Mas defender os interesses empresariais não é, nem pode ser, um fim em si mesmo. Se todos aqueles que defendem indubitavelmente “Globo NÃO” derem uma lida no livro Padrões de Manipulação na grande imprensa, do grande jornalista e petista Perseu Abramo, irão entender a que me refiro.
Pensemos juntos. Uma emissora pode trabalhar com jornalismo sujo o tempo todo? E que tal se a programação da Globo fosse formada apenas de VideoShow, filmes hollywoodianos e novelas?
Ah sim, eles não fazem isso porque a Constituição não permite. Será?
Quem acreditaria numa emissora que mente 100% do tempo e omite todas as informações que são contrárias aos seus interesses? Quem confiaria numa emissora que passa programação de baixo nível (pegadinhas, pornografia ou qualquer entretenimento alienante) durante todo o dia?
Ficaria demasiado fácil para a população criar uma repulsa à emissora, porque eles veriam com os próprios olhos como a realidade está sendo mascarada, e ficaria fácil demais relacionar quais empresas eles estão defendendo.
Como bem disse o prof. Perseu, as emissoras aprenderam que elas precisam oferecer jornalismo de qualidade durante grande parte do tempo e, claro, programas de entretenimento, mas de baixo e de alto nível (não vou entrar aqui numa discussão profunda sobre o queé entretenimento de baixo ou alto nível porque não é esta a questão). Logo na primeira página, senão me engano (li esse livro há uns 3 anos), ele ressalta algo como: “a publicidade brasileira é a mais competente do mundo. Azar o nosso”.

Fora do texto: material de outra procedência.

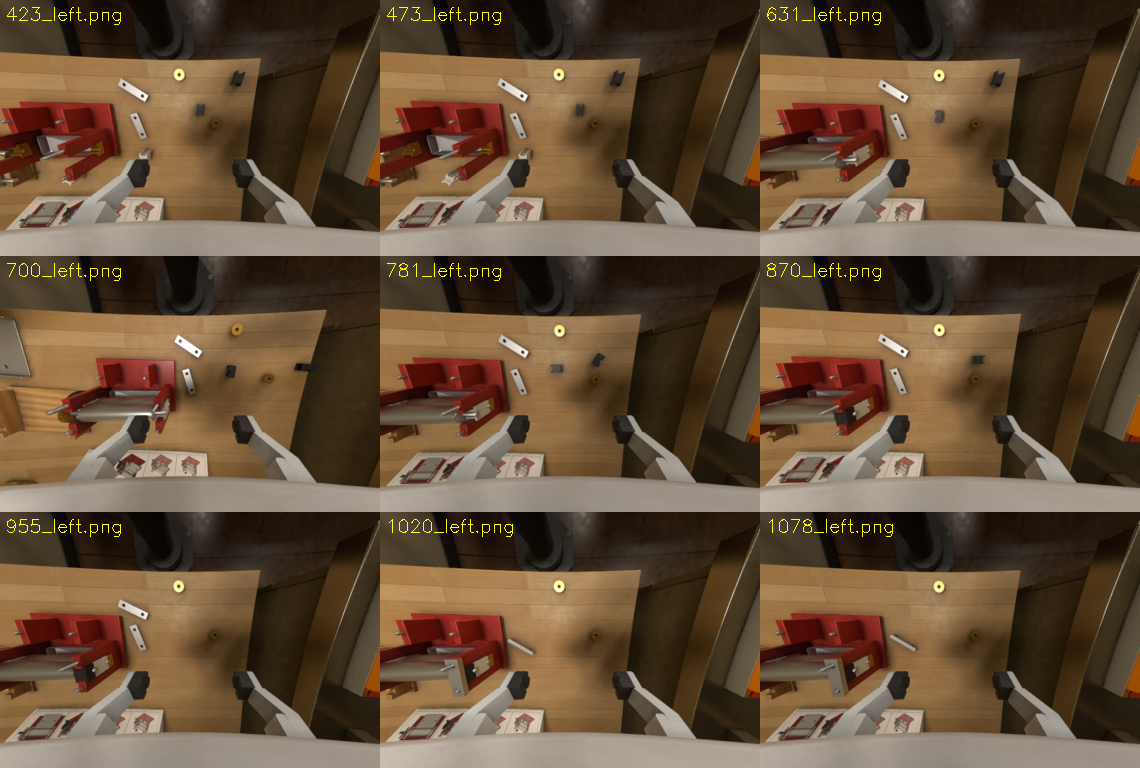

Quando acontecem manifestações em locais isolados ou acidentes que não interessariam divulgar, como o tal vazamento da Chevron, ela pode simplesmente ignorar. Sim, porque isto não retira dela toda a credibilidade que já foi conquistada.
Casos como a Folha, que estampou a primeira página com uma notícia falsa sobre a presidente (leia mais), para depois publicar uma notinha de rodapé informando os leitores sobre o erro, são perfeitos para se entender este sistema. Casos como esses diminuem a credibilidade destas emissoras, mas sempre haverá aquela pessoa que argumentará: “Ah ela errou essa vez, mas você não lembra daquele outro caso, daquela denúncia? E aquele programa? Adoro Profissão Repórter e o Programa do Jô. A tv aberta ainda tem salvação…”.
É o que está fazendo a grande mídia norte-americana sobre o Movimento #OCCUPY. É o que faz a mídia brasileira em relação aos professores que estão há mais de 100 dias em greve.
É assim que a mídia trabalha.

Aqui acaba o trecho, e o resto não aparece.